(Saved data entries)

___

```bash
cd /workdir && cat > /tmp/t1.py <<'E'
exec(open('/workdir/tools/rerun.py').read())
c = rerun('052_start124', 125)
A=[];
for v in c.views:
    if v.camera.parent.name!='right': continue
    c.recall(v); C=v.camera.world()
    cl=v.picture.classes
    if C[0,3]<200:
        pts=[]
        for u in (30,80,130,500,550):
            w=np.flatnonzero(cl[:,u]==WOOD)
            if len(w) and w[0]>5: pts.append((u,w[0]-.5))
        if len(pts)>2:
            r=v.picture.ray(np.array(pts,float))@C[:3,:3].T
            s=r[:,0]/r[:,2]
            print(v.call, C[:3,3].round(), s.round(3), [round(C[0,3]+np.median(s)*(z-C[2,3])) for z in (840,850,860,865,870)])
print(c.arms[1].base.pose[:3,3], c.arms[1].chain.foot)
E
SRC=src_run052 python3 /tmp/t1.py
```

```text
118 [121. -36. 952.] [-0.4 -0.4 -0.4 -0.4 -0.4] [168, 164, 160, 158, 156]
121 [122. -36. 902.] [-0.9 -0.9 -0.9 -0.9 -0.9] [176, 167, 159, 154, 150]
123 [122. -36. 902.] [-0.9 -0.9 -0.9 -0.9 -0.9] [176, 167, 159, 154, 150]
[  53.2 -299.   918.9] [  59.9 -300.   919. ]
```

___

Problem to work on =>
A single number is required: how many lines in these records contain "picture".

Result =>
2